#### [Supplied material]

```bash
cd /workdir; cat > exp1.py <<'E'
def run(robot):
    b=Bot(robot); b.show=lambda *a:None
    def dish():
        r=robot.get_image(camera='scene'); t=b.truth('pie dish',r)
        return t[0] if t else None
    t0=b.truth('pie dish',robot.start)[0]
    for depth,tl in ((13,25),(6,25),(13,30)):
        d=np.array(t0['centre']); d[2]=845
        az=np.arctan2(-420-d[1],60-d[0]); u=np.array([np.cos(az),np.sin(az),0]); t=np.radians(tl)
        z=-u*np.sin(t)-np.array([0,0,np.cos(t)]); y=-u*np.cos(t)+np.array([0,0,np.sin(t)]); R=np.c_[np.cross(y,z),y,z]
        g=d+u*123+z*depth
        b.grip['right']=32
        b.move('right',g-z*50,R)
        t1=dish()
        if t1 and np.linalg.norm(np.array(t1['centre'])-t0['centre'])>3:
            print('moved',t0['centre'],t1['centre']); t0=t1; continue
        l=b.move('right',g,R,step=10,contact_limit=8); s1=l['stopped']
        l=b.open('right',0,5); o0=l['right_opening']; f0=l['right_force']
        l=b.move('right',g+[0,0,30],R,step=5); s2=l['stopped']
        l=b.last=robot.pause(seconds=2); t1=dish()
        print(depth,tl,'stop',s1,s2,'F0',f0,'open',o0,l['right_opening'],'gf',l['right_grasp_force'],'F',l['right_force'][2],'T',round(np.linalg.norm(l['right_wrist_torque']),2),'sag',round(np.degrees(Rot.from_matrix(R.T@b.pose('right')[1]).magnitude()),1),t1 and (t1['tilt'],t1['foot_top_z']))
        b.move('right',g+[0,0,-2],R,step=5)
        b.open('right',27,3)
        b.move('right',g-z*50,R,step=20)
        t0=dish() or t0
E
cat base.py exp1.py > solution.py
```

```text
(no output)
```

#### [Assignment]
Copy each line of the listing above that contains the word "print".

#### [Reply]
            print('moved',t0['centre'],t1['centre']); t0=t1; continue
        print(depth,tl,'stop',s1,s2,'F0',f0,'open',o0,l['right_opening'],'gf',l['right_grasp_force'],'F',l['right_force'][2],'T',round(np.linalg.norm(l['right_wrist_torque']),2),'sag',round(np.degrees(Rot.from_matrix(R.T@b.pose('right')[1]).magnitude()),1),t1 and (t1['tilt'],t1['foot_top_z']))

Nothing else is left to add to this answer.